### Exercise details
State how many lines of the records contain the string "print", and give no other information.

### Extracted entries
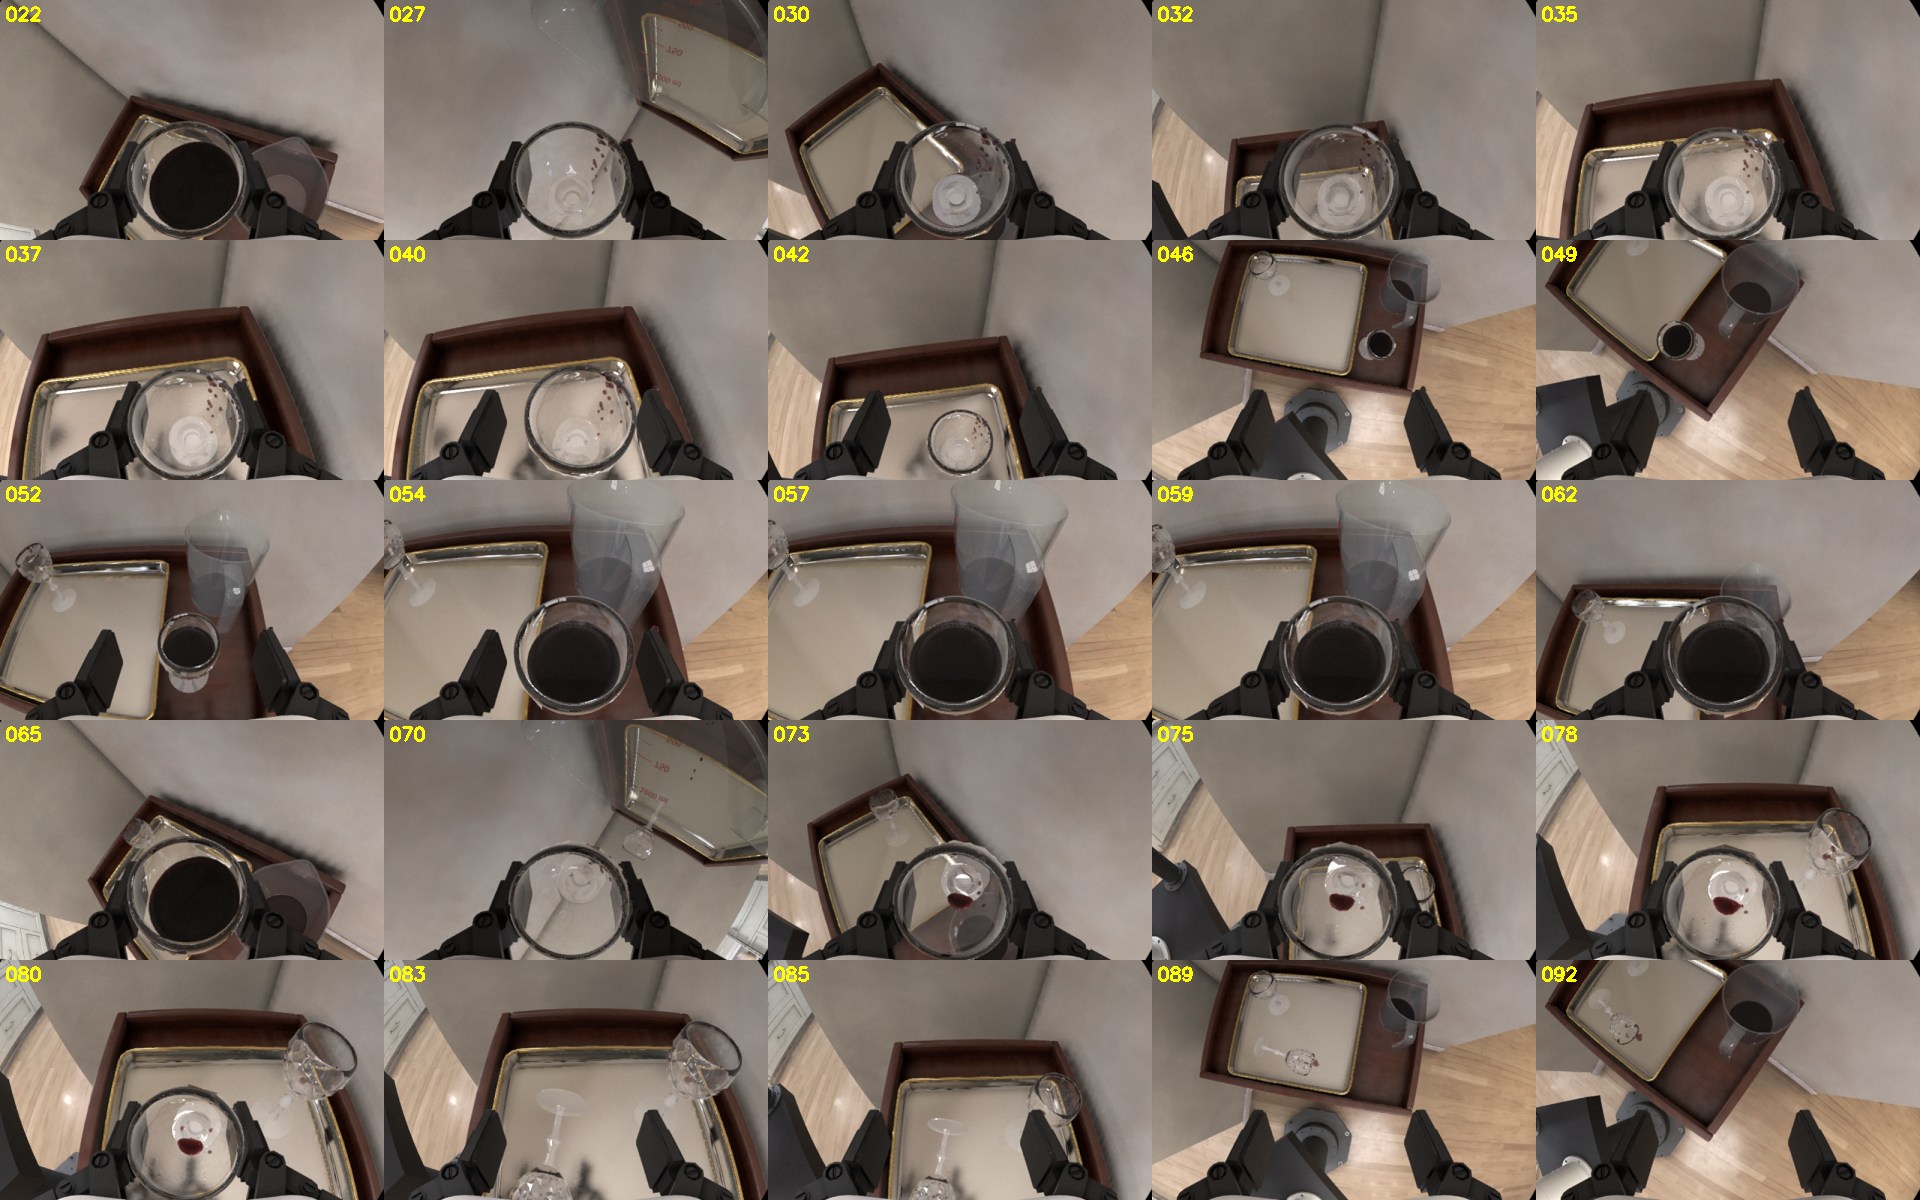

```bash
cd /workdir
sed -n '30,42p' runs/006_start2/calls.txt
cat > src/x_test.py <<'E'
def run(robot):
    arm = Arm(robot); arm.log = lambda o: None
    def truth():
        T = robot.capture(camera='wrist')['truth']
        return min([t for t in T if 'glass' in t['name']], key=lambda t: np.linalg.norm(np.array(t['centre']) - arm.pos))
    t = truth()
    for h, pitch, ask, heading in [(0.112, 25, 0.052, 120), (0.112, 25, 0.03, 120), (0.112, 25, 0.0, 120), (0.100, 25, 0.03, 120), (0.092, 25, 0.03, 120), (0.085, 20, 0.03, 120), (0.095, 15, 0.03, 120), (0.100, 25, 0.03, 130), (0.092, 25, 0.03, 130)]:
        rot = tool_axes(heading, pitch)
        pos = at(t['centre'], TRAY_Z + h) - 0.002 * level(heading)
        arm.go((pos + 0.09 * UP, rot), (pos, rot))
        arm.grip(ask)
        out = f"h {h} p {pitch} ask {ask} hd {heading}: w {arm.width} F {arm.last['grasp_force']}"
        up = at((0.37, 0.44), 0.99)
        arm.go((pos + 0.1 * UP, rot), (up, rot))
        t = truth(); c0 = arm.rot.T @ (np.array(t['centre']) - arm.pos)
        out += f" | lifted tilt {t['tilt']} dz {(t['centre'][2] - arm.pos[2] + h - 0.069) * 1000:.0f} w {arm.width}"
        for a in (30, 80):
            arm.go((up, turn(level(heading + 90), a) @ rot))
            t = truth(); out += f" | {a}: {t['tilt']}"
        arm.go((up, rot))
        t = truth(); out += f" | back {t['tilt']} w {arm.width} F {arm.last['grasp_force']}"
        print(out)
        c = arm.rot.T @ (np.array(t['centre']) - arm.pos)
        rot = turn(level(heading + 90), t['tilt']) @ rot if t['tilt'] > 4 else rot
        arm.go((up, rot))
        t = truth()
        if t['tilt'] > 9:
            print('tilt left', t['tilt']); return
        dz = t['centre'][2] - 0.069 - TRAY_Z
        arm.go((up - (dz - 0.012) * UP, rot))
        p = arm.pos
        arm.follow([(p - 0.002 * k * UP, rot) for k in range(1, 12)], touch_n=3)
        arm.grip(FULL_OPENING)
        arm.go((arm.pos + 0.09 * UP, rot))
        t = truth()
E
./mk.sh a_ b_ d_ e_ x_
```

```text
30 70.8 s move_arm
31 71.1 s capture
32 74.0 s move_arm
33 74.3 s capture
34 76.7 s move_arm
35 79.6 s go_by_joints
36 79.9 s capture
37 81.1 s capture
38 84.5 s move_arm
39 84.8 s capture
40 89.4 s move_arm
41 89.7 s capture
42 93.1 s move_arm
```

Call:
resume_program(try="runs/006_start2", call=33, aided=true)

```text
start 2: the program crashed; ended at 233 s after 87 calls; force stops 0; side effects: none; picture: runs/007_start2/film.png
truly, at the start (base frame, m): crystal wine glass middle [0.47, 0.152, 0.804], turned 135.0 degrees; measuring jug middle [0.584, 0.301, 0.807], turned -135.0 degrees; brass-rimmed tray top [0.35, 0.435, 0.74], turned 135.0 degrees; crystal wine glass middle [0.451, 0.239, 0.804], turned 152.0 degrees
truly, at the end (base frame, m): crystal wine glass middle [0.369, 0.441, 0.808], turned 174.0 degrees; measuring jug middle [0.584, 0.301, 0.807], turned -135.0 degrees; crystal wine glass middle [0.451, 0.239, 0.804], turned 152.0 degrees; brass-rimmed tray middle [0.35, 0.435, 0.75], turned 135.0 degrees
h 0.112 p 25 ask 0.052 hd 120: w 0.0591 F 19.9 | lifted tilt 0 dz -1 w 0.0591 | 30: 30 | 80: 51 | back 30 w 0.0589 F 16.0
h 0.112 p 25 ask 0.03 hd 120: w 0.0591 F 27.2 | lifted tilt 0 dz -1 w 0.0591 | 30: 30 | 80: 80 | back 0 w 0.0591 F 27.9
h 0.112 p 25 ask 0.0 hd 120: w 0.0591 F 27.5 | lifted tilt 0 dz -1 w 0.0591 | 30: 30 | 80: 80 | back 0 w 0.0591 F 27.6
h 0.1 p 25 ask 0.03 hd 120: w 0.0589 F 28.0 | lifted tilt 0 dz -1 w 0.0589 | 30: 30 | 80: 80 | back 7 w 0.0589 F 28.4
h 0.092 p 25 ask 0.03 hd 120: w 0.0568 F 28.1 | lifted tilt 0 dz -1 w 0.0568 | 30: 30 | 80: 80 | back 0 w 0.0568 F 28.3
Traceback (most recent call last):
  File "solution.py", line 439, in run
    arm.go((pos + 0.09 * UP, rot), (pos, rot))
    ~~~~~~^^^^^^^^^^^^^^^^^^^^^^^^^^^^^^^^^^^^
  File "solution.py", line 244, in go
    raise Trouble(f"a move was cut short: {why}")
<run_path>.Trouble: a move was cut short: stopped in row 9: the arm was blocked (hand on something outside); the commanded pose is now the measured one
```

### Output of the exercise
2